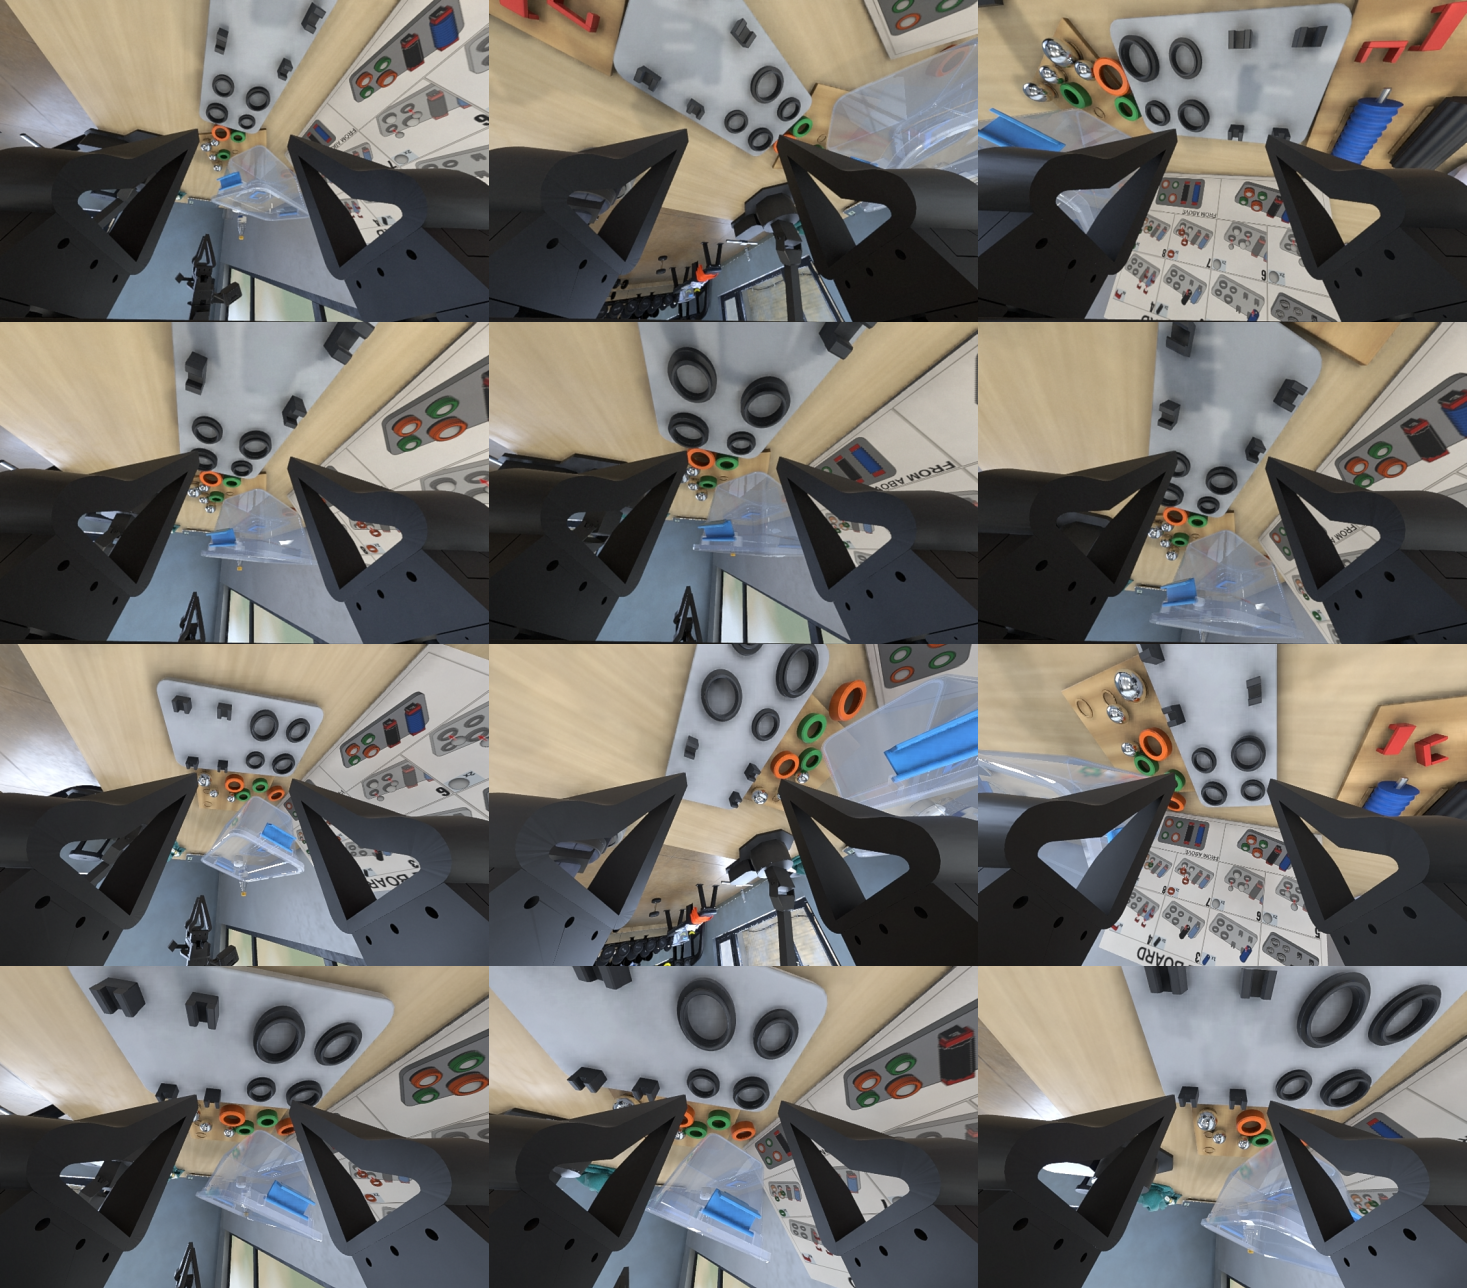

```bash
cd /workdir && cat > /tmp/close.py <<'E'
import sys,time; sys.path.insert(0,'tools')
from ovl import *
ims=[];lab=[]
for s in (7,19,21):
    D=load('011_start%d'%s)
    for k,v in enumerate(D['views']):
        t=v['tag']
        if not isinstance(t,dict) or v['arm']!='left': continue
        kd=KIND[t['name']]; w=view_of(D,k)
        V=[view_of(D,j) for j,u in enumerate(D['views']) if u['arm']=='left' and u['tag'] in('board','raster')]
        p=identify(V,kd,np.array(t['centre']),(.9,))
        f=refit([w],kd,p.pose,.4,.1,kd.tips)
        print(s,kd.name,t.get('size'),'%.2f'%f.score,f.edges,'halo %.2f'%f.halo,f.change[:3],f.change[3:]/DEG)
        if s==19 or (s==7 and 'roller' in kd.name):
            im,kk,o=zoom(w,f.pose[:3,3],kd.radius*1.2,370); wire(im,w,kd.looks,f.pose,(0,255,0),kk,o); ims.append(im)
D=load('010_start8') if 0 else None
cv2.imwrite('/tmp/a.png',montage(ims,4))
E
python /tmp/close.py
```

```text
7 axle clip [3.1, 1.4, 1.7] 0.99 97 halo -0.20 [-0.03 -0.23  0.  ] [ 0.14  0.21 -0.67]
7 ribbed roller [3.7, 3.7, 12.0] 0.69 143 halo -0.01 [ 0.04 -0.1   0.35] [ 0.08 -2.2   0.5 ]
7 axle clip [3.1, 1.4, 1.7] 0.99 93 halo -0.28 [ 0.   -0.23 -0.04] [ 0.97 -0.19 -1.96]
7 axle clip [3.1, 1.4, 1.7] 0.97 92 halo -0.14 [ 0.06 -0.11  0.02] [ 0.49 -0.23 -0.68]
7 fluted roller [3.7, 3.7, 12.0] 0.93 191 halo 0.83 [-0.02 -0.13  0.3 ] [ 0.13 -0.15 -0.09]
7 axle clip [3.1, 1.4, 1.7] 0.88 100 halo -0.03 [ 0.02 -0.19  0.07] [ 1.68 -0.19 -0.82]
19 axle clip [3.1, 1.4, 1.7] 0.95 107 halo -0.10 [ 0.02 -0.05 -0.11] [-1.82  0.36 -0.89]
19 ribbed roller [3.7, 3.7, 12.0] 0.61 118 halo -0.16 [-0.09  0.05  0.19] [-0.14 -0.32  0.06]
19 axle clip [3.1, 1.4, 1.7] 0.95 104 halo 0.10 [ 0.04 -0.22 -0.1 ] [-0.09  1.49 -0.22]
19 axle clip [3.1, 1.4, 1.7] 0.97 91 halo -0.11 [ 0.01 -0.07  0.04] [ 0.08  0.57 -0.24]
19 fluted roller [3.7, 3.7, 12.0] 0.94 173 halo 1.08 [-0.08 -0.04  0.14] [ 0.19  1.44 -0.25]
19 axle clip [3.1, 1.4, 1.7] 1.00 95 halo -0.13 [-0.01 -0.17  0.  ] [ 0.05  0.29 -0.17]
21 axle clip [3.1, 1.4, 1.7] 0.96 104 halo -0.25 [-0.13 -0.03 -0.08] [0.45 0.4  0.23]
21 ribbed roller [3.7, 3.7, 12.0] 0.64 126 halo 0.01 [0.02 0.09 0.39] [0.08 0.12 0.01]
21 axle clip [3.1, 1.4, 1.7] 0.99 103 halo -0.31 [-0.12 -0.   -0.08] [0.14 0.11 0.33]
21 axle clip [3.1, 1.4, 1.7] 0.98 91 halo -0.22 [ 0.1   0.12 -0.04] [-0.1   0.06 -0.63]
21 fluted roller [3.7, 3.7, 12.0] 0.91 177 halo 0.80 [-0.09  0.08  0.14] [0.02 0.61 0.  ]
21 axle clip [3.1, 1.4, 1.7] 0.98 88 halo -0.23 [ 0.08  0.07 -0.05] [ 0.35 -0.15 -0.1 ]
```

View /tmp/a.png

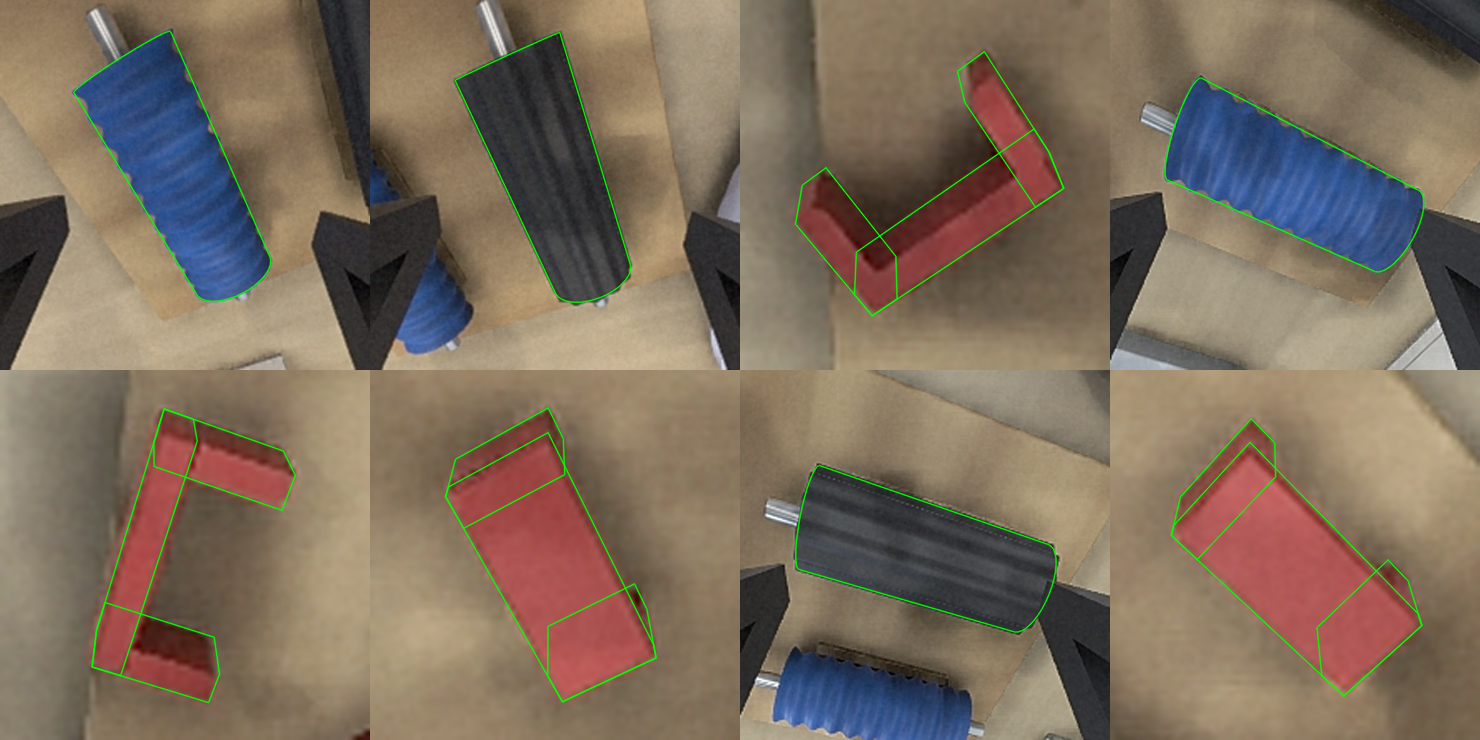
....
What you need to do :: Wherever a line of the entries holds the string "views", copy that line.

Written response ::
    for k,v in enumerate(D['views']):
        V=[view_of(D,j) for j,u in enumerate(D['views']) if u['arm']=='left' and u['tag'] in('board','raster')]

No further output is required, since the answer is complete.